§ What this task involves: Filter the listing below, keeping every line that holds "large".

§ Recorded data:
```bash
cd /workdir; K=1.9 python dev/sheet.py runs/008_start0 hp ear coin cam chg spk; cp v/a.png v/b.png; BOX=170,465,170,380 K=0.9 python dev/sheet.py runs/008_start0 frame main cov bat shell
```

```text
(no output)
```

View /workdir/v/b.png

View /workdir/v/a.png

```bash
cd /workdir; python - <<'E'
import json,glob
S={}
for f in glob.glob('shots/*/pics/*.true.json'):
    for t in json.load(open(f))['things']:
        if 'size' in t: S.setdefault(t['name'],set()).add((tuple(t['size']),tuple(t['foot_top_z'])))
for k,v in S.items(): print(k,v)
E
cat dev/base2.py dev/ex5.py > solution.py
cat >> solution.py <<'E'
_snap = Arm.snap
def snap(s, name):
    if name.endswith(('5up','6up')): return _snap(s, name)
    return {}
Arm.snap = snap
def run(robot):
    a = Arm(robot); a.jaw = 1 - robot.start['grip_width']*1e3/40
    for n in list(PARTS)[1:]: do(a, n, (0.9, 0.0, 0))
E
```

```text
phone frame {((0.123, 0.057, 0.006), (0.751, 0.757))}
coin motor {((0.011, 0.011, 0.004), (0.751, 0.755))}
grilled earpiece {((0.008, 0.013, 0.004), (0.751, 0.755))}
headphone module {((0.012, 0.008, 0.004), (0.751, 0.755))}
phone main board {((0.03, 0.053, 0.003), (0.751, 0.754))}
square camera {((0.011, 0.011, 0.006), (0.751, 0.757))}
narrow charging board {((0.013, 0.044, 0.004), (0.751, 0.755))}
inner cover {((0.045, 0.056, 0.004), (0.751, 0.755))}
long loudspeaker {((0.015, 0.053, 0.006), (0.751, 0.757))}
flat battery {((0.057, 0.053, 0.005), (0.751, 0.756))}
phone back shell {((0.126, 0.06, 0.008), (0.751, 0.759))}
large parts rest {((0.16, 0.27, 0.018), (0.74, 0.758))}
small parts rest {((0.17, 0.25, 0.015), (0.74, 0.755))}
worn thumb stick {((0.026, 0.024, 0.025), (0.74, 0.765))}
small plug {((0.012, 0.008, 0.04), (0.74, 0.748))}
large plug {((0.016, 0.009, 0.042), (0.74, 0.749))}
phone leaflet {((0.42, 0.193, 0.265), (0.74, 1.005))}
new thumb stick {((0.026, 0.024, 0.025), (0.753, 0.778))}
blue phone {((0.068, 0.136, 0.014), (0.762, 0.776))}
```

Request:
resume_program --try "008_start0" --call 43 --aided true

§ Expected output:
large parts rest {((0.16, 0.27, 0.018), (0.74, 0.758))}
large plug {((0.016, 0.009, 0.042), (0.74, 0.749))}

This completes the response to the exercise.